Photo: Romulo Yanes; Food Styling: Torie Cox; Prop Styling: Claire Spollen
Yield
Serves 4 (serving size: about 1 2/3 cups soup, 1 tbsp. almonds, and 1 1/2 tsp. chives)

This fast recipe delivers slow-cooked flavor. Pumpkin is one of the few vegetables whose canned version is quite good, saving you lots of time and effort. Just be sure you don't accidentally grab pumpkin pie filling, which contains added sugar and spices.

How to Make It

Step 1

Place butter, sage, and onion in a large saucepan or Dutch oven over medium-high.
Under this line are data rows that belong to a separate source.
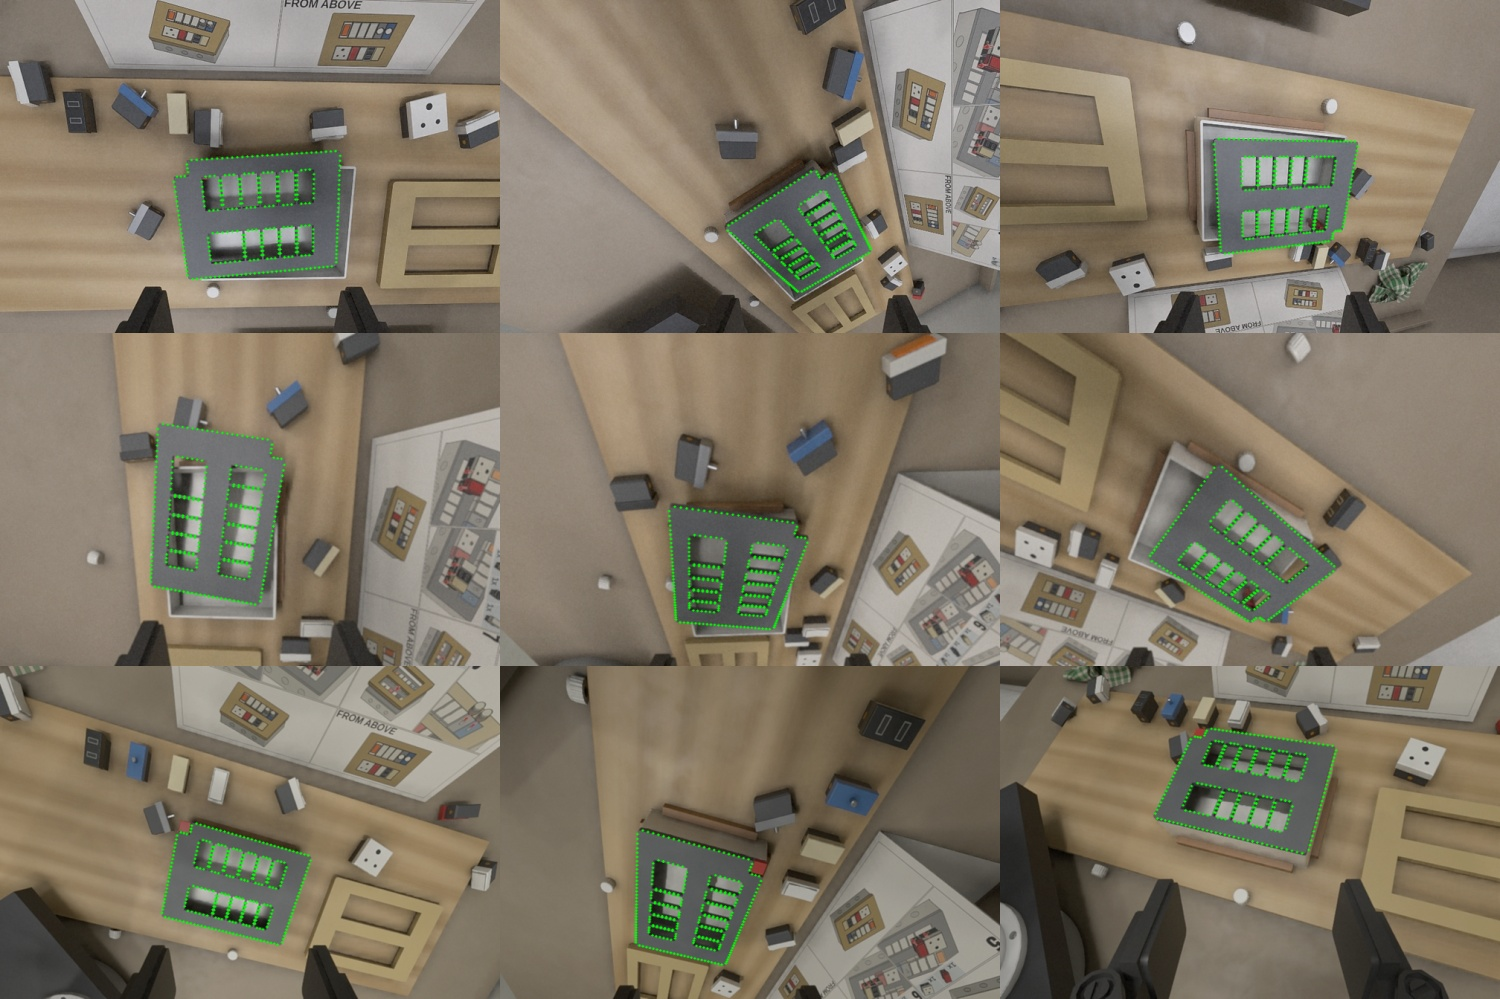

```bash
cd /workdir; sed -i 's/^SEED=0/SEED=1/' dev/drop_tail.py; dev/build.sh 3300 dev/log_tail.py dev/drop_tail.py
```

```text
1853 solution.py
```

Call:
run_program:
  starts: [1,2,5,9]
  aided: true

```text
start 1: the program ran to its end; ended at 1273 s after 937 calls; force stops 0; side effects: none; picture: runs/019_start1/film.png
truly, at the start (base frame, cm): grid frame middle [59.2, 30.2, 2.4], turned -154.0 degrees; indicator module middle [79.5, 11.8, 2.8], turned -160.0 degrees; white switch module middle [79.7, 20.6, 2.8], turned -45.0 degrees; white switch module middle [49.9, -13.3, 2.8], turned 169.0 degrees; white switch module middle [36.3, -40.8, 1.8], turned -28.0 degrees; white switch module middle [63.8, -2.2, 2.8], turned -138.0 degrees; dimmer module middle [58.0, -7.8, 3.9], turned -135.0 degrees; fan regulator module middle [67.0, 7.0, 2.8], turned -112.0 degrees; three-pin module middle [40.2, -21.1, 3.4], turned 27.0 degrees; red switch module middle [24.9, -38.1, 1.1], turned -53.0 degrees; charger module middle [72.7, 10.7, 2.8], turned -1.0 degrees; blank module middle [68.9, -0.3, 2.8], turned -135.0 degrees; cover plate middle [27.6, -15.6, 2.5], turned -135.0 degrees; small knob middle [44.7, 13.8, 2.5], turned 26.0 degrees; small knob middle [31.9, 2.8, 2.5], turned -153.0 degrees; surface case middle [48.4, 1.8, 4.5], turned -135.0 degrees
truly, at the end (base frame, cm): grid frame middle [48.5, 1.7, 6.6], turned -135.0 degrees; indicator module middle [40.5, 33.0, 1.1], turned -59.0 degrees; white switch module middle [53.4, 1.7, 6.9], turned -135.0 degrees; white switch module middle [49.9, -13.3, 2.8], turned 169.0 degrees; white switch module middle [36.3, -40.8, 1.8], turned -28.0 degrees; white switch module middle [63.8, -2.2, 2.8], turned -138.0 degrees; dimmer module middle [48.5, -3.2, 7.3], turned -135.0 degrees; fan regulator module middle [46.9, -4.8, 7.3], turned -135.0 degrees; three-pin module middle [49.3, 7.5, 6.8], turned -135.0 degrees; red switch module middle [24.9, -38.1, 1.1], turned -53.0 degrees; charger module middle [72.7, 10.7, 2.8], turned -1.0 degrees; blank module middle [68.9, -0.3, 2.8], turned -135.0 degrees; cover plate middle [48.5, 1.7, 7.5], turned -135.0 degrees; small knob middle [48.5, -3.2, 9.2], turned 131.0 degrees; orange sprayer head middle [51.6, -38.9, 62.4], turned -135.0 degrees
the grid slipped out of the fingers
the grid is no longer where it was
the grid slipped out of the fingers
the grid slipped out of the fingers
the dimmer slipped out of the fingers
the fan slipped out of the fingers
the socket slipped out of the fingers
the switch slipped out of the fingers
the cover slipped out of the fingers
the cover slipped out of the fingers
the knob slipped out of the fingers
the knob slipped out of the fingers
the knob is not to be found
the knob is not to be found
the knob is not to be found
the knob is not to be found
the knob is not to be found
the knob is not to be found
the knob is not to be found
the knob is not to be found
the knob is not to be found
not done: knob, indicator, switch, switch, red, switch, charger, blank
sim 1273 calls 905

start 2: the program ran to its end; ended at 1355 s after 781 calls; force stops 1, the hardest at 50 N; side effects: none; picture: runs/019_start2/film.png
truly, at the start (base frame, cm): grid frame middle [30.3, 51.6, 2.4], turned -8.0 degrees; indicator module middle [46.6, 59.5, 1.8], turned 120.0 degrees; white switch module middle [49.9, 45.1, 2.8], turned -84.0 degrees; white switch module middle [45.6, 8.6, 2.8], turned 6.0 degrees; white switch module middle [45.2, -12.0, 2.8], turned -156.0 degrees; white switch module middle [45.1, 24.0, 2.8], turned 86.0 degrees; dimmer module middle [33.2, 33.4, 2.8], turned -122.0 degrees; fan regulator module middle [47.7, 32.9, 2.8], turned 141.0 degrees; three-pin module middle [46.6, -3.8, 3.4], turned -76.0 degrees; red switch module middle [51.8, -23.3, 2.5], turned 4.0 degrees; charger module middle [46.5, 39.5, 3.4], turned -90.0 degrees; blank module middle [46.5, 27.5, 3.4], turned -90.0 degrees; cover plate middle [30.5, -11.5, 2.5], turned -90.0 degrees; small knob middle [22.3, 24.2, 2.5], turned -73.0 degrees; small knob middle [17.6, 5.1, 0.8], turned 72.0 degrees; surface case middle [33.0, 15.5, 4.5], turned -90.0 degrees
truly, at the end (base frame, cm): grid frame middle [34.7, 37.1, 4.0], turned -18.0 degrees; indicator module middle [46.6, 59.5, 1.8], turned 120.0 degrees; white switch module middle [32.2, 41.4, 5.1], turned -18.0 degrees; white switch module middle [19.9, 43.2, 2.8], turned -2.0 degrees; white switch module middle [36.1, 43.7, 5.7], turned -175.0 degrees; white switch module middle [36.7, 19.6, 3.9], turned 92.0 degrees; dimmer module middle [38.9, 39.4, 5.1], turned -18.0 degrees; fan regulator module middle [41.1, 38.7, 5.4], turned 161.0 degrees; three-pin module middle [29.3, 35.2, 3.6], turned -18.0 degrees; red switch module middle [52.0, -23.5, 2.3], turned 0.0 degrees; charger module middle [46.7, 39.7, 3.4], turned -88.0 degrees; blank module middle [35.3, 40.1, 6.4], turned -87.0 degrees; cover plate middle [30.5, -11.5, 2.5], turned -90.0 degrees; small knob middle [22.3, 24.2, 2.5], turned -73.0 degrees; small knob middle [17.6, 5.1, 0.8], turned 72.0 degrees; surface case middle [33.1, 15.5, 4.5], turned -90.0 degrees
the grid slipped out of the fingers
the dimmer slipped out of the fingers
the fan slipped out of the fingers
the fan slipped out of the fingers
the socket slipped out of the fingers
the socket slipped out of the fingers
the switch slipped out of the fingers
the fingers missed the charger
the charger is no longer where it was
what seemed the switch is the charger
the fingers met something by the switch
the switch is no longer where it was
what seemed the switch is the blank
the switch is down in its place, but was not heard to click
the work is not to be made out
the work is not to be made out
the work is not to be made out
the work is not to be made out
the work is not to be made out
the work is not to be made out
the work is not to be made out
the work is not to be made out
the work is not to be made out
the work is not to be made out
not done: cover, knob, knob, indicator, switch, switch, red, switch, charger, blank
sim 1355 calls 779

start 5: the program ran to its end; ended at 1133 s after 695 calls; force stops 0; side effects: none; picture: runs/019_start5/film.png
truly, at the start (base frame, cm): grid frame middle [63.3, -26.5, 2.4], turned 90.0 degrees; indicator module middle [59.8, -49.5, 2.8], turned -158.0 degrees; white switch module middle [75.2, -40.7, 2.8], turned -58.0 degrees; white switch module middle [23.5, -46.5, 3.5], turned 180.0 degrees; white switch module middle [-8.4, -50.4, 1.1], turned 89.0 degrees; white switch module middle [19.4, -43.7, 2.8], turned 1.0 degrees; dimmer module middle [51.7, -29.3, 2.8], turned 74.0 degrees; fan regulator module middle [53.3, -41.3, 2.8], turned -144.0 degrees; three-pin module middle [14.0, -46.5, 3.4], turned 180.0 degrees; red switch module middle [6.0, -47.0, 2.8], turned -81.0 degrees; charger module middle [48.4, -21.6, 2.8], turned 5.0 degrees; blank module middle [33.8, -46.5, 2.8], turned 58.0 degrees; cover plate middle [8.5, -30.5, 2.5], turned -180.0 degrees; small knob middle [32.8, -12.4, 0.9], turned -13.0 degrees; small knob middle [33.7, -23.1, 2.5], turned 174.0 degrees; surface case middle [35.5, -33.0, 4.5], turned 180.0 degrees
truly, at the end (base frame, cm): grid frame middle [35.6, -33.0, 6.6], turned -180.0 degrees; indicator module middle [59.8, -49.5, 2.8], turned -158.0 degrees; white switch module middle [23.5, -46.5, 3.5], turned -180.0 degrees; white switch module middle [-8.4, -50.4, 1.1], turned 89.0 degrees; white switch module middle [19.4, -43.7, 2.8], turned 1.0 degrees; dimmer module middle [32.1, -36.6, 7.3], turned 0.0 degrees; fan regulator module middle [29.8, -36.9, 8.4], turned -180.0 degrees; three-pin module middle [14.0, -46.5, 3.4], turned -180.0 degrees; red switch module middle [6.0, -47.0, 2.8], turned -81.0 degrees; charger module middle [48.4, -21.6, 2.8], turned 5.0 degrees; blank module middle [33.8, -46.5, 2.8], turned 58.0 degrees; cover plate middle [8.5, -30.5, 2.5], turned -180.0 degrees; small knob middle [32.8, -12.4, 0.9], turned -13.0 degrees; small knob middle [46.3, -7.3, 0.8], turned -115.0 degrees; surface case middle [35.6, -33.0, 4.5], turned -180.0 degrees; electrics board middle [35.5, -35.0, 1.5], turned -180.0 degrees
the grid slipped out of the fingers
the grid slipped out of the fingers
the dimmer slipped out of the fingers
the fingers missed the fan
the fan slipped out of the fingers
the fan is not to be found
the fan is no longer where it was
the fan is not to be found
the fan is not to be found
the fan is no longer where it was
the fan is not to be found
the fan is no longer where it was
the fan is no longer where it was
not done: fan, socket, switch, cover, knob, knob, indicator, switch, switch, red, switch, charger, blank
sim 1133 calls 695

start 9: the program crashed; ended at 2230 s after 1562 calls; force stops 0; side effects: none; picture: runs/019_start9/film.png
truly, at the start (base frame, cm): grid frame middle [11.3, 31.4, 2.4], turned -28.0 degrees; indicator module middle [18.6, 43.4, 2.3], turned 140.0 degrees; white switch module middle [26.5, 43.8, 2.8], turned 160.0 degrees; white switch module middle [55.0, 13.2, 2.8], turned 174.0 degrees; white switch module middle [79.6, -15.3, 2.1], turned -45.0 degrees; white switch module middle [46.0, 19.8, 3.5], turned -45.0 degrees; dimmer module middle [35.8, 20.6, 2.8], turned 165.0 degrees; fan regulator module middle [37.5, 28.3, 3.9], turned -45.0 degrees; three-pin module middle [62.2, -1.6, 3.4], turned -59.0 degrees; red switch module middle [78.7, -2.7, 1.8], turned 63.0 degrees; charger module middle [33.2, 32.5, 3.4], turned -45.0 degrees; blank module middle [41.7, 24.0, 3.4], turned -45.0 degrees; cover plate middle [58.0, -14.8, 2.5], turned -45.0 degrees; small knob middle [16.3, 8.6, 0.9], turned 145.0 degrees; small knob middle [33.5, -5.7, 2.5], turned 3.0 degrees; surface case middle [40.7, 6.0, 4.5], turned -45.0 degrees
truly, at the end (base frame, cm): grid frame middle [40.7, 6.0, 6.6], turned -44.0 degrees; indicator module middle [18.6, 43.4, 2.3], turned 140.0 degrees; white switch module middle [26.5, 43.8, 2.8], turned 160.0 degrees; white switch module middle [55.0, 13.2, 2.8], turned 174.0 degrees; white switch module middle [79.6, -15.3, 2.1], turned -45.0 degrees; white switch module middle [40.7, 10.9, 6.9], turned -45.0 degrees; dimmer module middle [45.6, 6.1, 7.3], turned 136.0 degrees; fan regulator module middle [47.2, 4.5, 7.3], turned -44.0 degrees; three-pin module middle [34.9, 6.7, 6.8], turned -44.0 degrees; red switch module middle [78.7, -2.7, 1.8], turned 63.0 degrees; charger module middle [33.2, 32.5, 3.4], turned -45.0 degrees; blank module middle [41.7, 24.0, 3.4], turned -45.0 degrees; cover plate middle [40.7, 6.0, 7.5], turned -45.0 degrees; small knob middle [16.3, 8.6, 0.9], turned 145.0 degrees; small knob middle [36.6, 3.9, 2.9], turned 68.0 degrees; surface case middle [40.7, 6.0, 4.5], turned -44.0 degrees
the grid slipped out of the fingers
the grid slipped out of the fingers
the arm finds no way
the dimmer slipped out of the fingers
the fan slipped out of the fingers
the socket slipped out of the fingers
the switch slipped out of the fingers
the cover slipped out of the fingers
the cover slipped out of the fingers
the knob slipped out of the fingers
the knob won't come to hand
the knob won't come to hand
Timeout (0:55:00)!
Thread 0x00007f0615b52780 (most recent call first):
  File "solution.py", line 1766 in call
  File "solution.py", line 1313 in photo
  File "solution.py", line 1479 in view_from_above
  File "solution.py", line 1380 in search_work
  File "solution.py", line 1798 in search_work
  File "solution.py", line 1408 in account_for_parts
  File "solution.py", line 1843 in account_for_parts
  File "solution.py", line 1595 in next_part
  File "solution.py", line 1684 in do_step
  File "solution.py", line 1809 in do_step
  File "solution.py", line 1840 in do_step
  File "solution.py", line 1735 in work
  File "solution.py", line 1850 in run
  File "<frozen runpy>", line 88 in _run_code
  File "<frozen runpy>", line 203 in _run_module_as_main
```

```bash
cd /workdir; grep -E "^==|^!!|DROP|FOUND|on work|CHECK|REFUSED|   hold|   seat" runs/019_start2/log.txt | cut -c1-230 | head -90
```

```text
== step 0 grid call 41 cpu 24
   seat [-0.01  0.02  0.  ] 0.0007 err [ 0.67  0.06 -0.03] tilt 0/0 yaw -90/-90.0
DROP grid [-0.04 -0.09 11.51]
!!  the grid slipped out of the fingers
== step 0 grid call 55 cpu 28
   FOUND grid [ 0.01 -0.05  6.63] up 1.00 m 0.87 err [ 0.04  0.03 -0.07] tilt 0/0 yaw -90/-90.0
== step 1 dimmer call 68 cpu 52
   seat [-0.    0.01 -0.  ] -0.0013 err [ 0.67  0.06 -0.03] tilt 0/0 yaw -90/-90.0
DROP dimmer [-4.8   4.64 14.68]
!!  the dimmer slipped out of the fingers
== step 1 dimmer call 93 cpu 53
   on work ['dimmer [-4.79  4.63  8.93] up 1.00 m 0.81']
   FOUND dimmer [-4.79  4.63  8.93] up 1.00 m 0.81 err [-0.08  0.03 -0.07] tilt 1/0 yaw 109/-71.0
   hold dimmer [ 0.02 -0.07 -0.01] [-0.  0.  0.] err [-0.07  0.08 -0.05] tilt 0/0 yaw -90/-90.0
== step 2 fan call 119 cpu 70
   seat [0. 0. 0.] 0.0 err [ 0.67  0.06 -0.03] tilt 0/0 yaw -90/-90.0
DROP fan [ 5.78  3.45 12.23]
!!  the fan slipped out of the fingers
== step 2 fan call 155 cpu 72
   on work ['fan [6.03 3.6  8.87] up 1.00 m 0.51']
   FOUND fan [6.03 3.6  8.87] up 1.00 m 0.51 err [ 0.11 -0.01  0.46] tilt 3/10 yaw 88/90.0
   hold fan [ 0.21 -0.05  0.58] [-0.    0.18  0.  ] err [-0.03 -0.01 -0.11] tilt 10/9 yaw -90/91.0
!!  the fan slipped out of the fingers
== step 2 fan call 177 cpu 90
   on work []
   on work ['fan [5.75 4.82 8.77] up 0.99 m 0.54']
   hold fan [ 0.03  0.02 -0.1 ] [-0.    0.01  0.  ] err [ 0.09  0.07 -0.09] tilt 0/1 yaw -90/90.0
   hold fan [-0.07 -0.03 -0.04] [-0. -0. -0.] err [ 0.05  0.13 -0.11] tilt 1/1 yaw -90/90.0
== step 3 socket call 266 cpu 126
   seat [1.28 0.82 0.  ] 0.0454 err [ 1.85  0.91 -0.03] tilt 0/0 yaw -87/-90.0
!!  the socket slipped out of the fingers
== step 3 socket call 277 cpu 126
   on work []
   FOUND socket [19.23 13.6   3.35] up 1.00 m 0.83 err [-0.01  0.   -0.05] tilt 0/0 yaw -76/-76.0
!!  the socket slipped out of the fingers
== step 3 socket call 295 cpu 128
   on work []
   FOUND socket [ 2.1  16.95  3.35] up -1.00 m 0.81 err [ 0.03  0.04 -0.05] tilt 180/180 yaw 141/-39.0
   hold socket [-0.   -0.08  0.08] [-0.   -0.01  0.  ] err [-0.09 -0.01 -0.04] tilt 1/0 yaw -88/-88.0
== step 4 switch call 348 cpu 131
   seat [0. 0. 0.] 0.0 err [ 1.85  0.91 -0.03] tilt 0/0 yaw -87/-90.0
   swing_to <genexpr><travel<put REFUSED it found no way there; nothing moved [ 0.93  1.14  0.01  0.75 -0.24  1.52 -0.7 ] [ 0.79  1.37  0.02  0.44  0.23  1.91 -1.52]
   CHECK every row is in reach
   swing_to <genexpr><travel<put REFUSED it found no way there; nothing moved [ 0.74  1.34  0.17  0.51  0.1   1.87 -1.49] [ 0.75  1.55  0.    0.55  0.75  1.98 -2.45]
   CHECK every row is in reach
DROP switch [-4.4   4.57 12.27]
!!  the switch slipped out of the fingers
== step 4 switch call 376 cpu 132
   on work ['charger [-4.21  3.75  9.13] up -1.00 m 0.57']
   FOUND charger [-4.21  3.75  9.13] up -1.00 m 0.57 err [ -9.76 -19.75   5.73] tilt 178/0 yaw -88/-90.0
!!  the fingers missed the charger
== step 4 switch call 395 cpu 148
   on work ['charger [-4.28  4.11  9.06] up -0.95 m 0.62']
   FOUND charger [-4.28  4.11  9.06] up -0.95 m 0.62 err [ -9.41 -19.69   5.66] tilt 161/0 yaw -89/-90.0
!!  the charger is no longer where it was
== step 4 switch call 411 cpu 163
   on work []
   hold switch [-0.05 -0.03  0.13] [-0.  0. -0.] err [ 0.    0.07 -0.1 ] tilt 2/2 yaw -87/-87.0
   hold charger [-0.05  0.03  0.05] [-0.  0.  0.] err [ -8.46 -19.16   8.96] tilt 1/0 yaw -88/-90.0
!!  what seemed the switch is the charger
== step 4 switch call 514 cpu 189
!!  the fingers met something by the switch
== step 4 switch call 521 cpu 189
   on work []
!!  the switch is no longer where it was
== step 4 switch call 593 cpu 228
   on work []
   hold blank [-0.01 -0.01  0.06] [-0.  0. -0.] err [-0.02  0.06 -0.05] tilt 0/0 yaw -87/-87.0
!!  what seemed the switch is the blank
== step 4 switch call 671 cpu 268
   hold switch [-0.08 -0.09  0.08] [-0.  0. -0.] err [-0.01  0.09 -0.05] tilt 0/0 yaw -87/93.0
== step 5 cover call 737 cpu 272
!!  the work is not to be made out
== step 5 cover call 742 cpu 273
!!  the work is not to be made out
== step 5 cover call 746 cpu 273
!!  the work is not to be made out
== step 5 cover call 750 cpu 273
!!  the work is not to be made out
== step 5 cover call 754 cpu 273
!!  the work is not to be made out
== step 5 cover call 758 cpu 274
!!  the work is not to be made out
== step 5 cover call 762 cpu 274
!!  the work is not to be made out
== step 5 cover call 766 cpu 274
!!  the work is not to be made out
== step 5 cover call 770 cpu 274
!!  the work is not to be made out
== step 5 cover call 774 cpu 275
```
Cover and cook 7 to 8 minutes or until onion is lightly browned, stirring occasionally.

Step 2

Coarsely chop 1/4 cup almonds; set aside. Whisk together flour and 1/4 cup stock. Add remaining 1/2 cup almonds, flour mixture, remaining 2 3/4 cups stock, pumpkin, salt, and pepper to onion mixture. Bring to a boil. Reduce heat to medium-low, and simmer 5 minutes, stirring occasionally to keep pumpkin mixture from sticking to bottom of pan.

Step 3

Place pumpkin mixture in a blender; remove center piece of blender lid (to allow steam to escape). Secure lid on blender. Place a clean towel over opening in lid. Process until smooth. Ladle soup into bowls; sprinkle with reserved 1/4 cup chopped almonds and chives.